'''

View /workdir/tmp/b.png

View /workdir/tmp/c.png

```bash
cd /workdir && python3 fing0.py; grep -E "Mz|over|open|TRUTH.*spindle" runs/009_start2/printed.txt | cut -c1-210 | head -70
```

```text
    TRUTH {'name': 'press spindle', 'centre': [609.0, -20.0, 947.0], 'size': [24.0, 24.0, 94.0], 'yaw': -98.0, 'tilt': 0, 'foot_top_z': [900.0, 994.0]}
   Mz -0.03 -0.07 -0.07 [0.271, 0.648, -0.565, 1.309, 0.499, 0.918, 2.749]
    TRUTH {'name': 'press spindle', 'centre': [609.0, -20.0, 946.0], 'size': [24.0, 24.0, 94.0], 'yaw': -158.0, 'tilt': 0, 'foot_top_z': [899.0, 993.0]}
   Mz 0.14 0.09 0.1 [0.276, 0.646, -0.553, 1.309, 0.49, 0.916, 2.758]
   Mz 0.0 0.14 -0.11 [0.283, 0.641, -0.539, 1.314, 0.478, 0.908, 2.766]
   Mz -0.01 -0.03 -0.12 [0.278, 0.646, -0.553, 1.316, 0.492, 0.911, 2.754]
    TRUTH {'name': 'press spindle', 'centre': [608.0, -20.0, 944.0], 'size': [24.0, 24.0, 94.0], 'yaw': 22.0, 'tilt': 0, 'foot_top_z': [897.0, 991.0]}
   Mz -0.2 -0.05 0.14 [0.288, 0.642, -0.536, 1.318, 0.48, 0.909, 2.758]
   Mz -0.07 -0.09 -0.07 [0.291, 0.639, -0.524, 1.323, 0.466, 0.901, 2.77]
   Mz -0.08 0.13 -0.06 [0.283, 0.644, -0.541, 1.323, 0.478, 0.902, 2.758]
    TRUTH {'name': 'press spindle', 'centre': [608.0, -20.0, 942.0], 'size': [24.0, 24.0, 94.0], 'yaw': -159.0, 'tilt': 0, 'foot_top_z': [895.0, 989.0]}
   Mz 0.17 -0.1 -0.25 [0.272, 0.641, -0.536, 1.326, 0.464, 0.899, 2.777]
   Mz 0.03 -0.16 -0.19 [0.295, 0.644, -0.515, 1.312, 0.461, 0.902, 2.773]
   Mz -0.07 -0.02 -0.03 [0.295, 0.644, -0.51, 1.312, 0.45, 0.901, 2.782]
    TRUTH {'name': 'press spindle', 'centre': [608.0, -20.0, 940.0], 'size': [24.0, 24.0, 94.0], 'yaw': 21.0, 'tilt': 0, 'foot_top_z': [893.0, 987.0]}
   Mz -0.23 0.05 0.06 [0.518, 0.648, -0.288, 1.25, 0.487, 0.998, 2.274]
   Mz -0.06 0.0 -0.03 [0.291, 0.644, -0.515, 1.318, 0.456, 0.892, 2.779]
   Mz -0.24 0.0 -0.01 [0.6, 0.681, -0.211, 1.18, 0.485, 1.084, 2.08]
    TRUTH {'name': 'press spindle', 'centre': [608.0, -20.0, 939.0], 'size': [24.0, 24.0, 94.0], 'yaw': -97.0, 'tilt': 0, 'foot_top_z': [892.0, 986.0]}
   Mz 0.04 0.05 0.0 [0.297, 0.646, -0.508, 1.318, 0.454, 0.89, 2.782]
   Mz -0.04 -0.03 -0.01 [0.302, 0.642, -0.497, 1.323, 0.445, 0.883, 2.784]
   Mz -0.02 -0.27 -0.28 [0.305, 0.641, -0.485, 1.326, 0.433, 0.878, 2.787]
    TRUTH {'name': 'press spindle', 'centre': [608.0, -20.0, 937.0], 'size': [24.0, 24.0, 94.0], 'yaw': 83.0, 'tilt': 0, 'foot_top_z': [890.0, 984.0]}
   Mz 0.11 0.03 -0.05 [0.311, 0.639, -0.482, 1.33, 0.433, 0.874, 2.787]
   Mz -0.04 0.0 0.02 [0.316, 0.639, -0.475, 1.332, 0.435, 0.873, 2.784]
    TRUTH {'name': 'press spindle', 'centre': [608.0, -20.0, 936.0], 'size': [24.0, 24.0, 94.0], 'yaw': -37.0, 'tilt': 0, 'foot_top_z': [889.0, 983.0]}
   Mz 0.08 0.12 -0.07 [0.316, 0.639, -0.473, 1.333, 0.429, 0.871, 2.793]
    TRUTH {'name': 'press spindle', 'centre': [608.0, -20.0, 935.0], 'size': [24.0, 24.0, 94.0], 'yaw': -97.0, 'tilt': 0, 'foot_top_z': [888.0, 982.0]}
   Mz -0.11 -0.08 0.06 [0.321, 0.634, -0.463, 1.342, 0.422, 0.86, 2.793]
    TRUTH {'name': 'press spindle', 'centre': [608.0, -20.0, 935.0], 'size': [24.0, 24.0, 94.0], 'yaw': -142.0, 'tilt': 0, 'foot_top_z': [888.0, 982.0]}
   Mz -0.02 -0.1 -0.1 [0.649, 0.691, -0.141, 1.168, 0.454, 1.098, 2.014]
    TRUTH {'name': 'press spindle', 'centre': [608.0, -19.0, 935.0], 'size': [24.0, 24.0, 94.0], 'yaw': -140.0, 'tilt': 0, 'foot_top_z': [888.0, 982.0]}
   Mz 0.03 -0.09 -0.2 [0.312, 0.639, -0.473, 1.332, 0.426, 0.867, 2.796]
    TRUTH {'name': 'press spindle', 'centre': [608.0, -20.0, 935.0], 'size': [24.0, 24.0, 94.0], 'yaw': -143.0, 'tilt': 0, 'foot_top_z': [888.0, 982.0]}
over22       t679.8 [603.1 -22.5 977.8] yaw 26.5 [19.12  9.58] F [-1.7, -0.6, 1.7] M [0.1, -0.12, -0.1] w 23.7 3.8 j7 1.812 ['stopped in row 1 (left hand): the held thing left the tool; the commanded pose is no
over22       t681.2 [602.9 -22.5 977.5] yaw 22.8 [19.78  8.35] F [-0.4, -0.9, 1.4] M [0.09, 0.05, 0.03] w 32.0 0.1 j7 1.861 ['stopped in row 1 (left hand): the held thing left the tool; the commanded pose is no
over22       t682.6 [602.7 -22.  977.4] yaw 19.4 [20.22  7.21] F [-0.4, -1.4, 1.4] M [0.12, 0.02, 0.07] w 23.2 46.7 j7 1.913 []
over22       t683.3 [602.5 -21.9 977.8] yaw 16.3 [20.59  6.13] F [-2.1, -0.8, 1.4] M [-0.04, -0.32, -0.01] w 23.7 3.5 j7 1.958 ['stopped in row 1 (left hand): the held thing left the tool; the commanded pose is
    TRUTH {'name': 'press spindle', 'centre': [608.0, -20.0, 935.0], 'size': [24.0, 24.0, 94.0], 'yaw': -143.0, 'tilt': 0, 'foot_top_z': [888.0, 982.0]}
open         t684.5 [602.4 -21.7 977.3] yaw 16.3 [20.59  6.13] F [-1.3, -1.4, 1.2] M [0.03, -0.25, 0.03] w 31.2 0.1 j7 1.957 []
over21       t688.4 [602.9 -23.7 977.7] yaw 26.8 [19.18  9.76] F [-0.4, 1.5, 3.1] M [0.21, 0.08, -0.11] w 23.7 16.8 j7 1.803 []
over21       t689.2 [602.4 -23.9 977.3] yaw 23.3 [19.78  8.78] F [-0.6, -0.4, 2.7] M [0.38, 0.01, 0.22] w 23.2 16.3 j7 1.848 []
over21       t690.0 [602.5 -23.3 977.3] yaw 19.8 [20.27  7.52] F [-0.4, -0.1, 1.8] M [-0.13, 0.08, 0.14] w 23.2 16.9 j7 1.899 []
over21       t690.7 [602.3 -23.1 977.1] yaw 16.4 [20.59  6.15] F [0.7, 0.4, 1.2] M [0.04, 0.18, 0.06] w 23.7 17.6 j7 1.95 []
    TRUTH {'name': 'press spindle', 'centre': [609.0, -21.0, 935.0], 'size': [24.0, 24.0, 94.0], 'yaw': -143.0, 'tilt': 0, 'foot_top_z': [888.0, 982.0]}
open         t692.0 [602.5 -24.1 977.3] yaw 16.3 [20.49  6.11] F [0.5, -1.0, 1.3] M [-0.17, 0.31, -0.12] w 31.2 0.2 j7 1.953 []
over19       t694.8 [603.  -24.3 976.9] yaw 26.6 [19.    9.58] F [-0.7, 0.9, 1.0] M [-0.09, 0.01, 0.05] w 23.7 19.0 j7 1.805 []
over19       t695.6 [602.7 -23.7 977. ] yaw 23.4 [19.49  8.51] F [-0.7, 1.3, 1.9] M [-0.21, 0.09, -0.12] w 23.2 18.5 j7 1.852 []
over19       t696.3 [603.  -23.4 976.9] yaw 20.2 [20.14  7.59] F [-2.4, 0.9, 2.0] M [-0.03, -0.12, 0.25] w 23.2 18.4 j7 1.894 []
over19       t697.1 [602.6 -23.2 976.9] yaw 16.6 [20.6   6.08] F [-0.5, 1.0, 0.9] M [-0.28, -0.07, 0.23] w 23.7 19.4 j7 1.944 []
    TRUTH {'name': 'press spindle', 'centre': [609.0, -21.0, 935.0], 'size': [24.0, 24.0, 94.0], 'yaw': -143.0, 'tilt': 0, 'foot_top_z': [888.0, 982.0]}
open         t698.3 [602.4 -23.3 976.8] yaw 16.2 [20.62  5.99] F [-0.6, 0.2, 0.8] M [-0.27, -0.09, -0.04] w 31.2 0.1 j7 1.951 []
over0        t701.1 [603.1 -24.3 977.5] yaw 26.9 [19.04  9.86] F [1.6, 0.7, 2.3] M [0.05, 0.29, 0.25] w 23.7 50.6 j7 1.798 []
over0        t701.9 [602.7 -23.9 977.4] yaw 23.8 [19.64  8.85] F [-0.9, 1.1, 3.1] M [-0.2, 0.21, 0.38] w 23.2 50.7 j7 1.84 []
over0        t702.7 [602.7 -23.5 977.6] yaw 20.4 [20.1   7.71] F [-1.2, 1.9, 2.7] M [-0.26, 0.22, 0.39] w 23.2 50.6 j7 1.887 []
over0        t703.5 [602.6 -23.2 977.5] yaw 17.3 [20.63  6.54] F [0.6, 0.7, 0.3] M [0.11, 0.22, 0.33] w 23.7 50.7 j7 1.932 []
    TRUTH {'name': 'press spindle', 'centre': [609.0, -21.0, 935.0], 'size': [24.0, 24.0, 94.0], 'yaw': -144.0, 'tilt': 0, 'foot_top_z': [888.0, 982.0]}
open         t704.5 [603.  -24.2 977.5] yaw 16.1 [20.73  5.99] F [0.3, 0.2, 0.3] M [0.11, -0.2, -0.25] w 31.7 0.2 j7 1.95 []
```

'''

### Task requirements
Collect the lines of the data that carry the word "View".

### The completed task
View /workdir/tmp/b.png
View /workdir/tmp/c.png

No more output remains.